Actor-Writer Spalding Gray Missing
NEW YORK - Acclaimed actor-writer Spalding Gray, who has battled depression since a 2001 car crash, was missing Tuesday after disappearing from his Manhattan home over the weekend, police said.
Police in New York City and Long Island had joined in the search for the 62-year-old actor, who is noted for his one-man shows in which he tells of his life in artful, witty monologues.
Gray keeps homes in New York City and in the Hamptons.
Police confirmed that neither Gray nor his wife, Kathleen Russo, had visited their Long Island home since Christmas, said Southampton police Lt. William Armstrong.
His wife reported Gray missing over the weekend. Police were also checking a report that Gray may have been planning a ski trip to Colorado.
A head-on car crash during a 2001 vacation in Ireland left Gray disheartened and in poor health, and he tried jumping from a bridge near his Long Island home in October 2002.

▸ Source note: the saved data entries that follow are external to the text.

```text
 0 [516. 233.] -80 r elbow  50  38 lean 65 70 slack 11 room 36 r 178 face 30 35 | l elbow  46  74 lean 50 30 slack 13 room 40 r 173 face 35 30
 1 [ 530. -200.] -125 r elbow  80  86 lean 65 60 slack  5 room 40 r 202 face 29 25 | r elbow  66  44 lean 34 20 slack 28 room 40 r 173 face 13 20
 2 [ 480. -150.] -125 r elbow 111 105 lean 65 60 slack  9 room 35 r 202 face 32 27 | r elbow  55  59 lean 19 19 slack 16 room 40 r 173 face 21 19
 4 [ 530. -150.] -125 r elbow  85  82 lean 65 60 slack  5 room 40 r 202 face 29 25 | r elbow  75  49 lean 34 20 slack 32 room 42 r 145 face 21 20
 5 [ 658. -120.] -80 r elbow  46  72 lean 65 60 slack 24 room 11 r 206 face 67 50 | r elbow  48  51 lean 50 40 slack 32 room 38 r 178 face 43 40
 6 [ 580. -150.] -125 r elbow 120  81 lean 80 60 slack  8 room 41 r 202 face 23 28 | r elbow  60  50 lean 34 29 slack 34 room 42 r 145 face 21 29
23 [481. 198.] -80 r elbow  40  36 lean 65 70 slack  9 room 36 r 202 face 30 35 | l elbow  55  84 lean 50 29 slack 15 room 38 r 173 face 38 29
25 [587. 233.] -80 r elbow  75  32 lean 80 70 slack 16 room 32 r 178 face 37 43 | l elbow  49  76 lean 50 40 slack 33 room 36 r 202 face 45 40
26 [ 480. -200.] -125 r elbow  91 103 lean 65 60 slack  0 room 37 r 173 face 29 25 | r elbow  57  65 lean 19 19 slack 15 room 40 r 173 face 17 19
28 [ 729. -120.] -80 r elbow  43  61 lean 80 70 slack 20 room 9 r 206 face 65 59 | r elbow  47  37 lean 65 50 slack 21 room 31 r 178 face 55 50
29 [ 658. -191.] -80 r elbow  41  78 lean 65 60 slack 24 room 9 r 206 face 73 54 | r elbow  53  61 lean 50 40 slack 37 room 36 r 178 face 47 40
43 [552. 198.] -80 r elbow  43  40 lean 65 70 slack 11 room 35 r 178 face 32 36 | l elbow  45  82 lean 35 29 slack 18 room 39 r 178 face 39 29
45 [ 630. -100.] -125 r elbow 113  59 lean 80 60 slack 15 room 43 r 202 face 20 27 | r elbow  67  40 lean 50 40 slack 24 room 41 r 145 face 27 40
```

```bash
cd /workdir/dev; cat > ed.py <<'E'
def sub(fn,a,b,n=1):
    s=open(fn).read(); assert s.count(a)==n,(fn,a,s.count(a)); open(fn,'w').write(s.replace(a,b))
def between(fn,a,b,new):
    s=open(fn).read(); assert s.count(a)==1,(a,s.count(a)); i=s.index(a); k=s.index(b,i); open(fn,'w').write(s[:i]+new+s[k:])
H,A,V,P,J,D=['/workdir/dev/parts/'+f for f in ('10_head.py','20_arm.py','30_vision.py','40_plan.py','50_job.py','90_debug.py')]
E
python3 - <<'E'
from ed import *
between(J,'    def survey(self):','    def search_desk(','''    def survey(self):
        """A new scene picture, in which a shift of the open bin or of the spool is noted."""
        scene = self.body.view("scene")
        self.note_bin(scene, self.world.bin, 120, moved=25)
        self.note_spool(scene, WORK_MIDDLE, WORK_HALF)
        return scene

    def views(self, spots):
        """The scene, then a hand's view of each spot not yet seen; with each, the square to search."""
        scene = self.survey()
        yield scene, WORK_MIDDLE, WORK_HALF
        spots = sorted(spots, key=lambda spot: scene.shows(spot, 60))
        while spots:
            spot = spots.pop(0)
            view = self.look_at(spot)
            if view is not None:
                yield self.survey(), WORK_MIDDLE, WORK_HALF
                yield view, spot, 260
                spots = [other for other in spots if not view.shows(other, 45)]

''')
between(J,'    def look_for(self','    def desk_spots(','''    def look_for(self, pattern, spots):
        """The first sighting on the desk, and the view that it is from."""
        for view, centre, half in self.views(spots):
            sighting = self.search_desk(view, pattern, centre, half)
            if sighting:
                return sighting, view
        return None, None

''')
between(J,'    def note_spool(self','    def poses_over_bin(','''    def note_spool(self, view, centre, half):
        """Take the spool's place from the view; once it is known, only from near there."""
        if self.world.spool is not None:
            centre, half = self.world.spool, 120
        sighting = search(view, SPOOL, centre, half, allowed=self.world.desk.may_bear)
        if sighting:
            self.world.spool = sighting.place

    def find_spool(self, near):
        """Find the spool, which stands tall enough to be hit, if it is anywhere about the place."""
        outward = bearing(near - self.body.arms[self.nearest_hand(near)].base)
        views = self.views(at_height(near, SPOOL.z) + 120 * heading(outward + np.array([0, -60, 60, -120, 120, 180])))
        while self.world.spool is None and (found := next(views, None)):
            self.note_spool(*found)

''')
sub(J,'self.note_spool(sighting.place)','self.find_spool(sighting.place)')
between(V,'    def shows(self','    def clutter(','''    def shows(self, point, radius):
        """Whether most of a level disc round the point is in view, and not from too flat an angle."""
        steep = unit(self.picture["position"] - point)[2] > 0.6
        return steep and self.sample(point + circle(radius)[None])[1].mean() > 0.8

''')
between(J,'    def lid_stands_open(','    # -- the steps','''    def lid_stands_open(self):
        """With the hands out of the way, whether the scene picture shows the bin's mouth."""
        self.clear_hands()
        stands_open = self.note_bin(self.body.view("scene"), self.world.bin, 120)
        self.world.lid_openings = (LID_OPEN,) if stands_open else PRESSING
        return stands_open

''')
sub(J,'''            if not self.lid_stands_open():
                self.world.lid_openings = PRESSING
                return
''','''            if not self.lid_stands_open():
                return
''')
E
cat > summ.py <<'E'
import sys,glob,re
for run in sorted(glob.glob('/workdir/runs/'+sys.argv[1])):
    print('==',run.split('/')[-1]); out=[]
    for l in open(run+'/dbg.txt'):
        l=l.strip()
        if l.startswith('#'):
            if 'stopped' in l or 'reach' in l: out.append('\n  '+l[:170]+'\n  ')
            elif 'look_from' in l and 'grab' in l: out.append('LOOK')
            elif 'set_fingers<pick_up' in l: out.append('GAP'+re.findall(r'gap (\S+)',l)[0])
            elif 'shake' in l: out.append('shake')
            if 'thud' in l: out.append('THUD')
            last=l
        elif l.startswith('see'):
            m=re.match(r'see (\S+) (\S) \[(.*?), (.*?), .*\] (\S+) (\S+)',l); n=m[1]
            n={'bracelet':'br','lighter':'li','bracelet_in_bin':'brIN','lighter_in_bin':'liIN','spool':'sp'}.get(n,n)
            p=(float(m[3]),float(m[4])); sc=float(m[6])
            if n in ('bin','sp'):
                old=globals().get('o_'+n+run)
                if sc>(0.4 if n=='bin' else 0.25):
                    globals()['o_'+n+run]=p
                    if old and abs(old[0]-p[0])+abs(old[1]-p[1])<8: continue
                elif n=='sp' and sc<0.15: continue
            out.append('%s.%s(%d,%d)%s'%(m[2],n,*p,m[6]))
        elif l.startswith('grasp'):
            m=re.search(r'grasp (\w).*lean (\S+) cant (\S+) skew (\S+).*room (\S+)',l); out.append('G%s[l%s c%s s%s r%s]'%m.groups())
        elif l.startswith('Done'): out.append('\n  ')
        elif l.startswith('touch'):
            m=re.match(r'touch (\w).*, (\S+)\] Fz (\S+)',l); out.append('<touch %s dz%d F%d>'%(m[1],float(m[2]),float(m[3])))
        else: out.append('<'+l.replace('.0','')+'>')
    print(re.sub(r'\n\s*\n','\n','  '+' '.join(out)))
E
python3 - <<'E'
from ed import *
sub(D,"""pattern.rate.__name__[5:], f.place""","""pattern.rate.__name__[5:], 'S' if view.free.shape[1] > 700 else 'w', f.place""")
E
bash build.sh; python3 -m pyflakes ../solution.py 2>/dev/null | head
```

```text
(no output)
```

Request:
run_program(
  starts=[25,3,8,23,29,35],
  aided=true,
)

He was twice hospitalized for depression after the crash, and his suicide attempt canceled the run of a new solo piece, "Black Spot." Gray's mother committed suicide when she was 52.
New York police, who were leading the investigation, offered no details on the search for Gray, who also appeared on Broadway and in films including "Beaches" (1988) and "Kate and Leopold" (2001). In the 1993 Steven Soderbergh film "King of the Hill," Gray plays an eccentric bachelor who kills himself.
Gray won an Obie for his one-man show "Swimming to Cambodia," based in part on his work on the film "The Killing Fields." The monologue was later turned into a movie. He also co-founded the experimental Wooster Group theater, and appeared in a Tony-winning revival of "Our Town."
In his monologue "It's a Slippery Slope," Gray tells the audience he had to overcome a deep depression associated with his turning 52 -- the age his mother was when she committed suicide. It also weaves in reminiscences about boarding school and college days in New England, life in New York City and learning how to ski.
"When I'm doing my monologue, I'm in my element," he said in a 1997 Associated Press interview. "I am most me when I'm on stage. I'm getting closer to enjoying life. I tell my edited life story with ... more energy than the way I live my life."